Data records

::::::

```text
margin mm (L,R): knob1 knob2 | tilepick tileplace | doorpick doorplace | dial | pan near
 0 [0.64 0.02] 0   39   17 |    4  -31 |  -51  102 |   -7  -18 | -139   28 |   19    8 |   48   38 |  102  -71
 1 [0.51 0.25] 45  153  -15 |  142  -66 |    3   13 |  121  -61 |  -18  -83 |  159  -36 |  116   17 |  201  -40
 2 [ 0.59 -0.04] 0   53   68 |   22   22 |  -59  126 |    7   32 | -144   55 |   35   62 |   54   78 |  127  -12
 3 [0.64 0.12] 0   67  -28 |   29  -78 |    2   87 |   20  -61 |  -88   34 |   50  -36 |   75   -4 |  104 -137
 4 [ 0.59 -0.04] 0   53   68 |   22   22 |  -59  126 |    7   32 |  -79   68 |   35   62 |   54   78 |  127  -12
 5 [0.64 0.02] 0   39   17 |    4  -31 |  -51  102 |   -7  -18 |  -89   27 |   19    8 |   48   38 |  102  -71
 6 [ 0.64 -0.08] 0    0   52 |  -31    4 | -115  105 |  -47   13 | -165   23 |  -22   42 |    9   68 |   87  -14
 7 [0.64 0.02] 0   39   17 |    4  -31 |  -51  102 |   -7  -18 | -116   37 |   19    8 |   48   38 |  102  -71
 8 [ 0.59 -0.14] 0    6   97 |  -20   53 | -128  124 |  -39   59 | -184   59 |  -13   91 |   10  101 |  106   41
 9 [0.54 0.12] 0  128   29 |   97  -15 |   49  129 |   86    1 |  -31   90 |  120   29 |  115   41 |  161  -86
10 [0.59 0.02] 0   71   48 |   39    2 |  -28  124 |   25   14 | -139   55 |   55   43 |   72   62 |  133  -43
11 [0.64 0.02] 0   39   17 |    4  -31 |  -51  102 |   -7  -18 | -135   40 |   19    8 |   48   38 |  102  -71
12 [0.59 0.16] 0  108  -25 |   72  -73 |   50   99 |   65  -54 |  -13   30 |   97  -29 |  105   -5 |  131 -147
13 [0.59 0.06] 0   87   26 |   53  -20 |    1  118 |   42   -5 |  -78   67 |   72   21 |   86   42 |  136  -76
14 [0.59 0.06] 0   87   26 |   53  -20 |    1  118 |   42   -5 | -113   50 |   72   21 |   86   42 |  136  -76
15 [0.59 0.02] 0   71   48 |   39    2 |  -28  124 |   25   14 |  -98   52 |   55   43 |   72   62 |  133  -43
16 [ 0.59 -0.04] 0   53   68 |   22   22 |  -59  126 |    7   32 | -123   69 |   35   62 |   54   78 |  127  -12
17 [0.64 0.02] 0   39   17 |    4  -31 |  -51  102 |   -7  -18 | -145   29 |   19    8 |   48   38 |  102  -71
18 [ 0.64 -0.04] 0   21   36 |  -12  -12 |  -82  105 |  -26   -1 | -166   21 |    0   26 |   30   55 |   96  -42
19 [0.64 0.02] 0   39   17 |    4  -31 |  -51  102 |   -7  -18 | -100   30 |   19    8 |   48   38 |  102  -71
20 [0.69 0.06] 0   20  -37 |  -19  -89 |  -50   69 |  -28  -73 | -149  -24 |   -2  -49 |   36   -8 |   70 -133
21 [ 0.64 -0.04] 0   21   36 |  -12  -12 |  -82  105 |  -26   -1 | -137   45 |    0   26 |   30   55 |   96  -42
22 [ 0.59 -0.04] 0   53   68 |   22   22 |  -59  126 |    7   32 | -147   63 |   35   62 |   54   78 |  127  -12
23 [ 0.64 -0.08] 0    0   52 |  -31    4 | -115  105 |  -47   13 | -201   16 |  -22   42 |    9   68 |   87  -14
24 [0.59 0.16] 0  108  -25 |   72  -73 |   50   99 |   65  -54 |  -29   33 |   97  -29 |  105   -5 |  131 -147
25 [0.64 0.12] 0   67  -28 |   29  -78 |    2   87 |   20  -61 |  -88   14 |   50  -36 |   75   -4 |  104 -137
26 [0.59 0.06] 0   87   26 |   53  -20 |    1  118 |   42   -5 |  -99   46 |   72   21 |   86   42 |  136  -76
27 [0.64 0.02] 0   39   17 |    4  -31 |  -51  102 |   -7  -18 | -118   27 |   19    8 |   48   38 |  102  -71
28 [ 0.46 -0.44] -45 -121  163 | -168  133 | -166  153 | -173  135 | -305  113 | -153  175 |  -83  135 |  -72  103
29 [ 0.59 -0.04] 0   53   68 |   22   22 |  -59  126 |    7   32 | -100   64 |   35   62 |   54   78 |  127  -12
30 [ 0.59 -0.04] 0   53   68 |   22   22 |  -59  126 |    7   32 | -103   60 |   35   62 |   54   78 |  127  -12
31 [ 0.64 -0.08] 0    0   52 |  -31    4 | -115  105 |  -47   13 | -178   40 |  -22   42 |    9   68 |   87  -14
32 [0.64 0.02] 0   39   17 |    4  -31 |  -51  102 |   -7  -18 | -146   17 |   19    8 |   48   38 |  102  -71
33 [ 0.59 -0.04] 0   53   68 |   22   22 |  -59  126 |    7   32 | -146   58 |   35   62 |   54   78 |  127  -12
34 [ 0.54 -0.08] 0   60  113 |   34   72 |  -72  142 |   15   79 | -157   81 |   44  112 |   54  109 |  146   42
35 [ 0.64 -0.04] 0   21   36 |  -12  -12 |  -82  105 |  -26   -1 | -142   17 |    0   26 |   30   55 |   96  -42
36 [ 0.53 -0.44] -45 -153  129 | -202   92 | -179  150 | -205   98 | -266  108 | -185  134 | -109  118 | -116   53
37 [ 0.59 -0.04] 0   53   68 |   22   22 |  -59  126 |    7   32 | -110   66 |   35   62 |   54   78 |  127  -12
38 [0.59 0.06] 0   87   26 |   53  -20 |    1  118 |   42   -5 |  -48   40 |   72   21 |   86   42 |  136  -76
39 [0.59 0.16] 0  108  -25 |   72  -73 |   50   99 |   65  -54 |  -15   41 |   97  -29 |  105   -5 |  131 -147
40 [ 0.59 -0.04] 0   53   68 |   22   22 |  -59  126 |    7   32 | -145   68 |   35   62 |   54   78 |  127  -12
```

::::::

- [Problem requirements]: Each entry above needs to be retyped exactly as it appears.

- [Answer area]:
```text
margin mm (L,R): knob1 knob2 | tilepick tileplace | doorpick doorplace | dial | pan near
 0 [0.64 0.02] 0   39   17 |    4  -31 |  -51  102 |   -7  -18 | -139   28 |   19    8 |   48   38 |  102  -71
 1 [0.51 0.25] 45  153  -15 |  142  -66 |    3   13 |  121  -61 |  -18  -83 |  159  -36 |  116   17 |  201  -40
 2 [ 0.59 -0.04] 0   53   68 |   22   22 |  -59  126 |    7   32 | -144   55 |   35   62 |   54   78 |  127  -12
 3 [0.64 0.12] 0   67  -28 |   29  -78 |    2   87 |   20  -61 |  -88   34 |   50  -36 |   75   -4 |  104 -137
 4 [ 0.59 -0.04] 0   53   68 |   22   22 |  -59  126 |    7   32 |  -79   68 |   35   62 |   54   78 |  127  -12
 5 [0.64 0.02] 0   39   17 |    4  -31 |  -51  102 |   -7  -18 |  -89   27 |   19    8 |   48   38 |  102  -71
 6 [ 0.64 -0.08] 0    0   52 |  -31    4 | -115  105 |  -47   13 | -165   23 |  -22   42 |    9   68 |   87  -14
 7 [0.64 0.02] 0   39   17 |    4  -31 |  -51  102 |   -7  -18 | -116   37 |   19    8 |   48   38 |  102  -71
 8 [ 0.59 -0.14] 0    6   97 |  -20   53 | -128  124 |  -39   59 | -184   59 |  -13   91 |   10  101 |  106   41
 9 [0.54 0.12] 0  128   29 |   97  -15 |   49  129 |   86    1 |  -31   90 |  120   29 |  115   41 |  161  -86
10 [0.59 0.02] 0   71   48 |   39    2 |  -28  124 |   25   14 | -139   55 |   55   43 |   72   62 |  133  -43
11 [0.64 0.02] 0   39   17 |    4  -31 |  -51  102 |   -7  -18 | -135   40 |   19    8 |   48   38 |  102  -71
12 [0.59 0.16] 0  108  -25 |   72  -73 |   50   99 |   65  -54 |  -13   30 |   97  -29 |  105   -5 |  131 -147
13 [0.59 0.06] 0   87   26 |   53  -20 |    1  118 |   42   -5 |  -78   67 |   72   21 |   86   42 |  136  -76
14 [0.59 0.06] 0   87   26 |   53  -20 |    1  118 |   42   -5 | -113   50 |   72   21 |   86   42 |  136  -76
15 [0.59 0.02] 0   71   48 |   39    2 |  -28  124 |   25   14 |  -98   52 |   55   43 |   72   62 |  133  -43
16 [ 0.59 -0.04] 0   53   68 |   22   22 |  -59  126 |    7   32 | -123   69 |   35   62 |   54   78 |  127  -12
17 [0.64 0.02] 0   39   17 |    4  -31 |  -51  102 |   -7  -18 | -145   29 |   19    8 |   48   38 |  102  -71
18 [ 0.64 -0.04] 0   21   36 |  -12  -12 |  -82  105 |  -26   -1 | -166   21 |    0   26 |   30   55 |   96  -42
19 [0.64 0.02] 0   39   17 |    4  -31 |  -51  102 |   -7  -18 | -100   30 |   19    8 |   48   38 |  102  -71
20 [0.69 0.06] 0   20  -37 |  -19  -89 |  -50   69 |  -28  -73 | -149  -24 |   -2  -49 |   36   -8 |   70 -133
21 [ 0.64 -0.04] 0   21   36 |  -12  -12 |  -82  105 |  -26   -1 | -137   45 |    0   26 |   30   55 |   96  -42
22 [ 0.59 -0.04] 0   53   68 |   22   22 |  -59  126 |    7   32 | -147   63 |   35   62 |   54   78 |  127  -12
23 [ 0.64 -0.08] 0    0   52 |  -31    4 | -115  105 |  -47   13 | -201   16 |  -22   42 |    9   68 |   87  -14
24 [0.59 0.16] 0  108  -25 |   72  -73 |   50   99 |   65  -54 |  -29   33 |   97  -29 |  105   -5 |  131 -147
25 [0.64 0.12] 0   67  -28 |   29  -78 |    2   87 |   20  -61 |  -88   14 |   50  -36 |   75   -4 |  104 -137
26 [0.59 0.06] 0   87   26 |   53  -20 |    1  118 |   42   -5 |  -99   46 |   72   21 |   86   42 |  136  -76
27 [0.64 0.02] 0   39   17 |    4  -31 |  -51  102 |   -7  -18 | -118   27 |   19    8 |   48   38 |  102  -71
28 [ 0.46 -0.44] -45 -121  163 | -168  133 | -166  153 | -173  135 | -305  113 | -153  175 |  -83  135 |  -72  103
29 [ 0.59 -0.04] 0   53   68 |   22   22 |  -59  126 |    7   32 | -100   64 |   35   62 |   54   78 |  127  -12
30 [ 0.59 -0.04] 0   53   68 |   22   22 |  -59  126 |    7   32 | -103   60 |   35   62 |   54   78 |  127  -12
31 [ 0.64 -0.08] 0    0   52 |  -31    4 | -115  105 |  -47   13 | -178   40 |  -22   42 |    9   68 |   87  -14
32 [0.64 0.02] 0   39   17 |    4  -31 |  -51  102 |   -7  -18 | -146   17 |   19    8 |   48   38 |  102  -71
33 [ 0.59 -0.04] 0   53   68 |   22   22 |  -59  126 |    7   32 | -146   58 |   35   62 |   54   78 |  127  -12
34 [ 0.54 -0.08] 0   60  113 |   34   72 |  -72  142 |   15   79 | -157   81 |   44  112 |   54  109 |  146   42
35 [ 0.64 -0.04] 0   21   36 |  -12  -12 |  -82  105 |  -26   -1 | -142   17 |    0   26 |   30   55 |   96  -42
36 [ 0.53 -0.44] -45 -153  129 | -202   92 | -179  150 | -205   98 | -266  108 | -185  134 | -109  118 | -116   53
37 [ 0.59 -0.04] 0   53   68 |   22   22 |  -59  126 |    7   32 | -110   66 |   35   62 |   54   78 |  127  -12
38 [0.59 0.06] 0   87   26 |   53  -20 |    1  118 |   42   -5 |  -48   40 |   72   21 |   86   42 |  136  -76
39 [0.59 0.16] 0  108  -25 |   72  -73 |   50   99 |   65  -54 |  -15   41 |   97  -29 |  105   -5 |  131 -147
40 [ 0.59 -0.04] 0   53   68 |   22   22 |  -59  126 |    7   32 | -145   68 |   35   62 |   54   78 |  127  -12
```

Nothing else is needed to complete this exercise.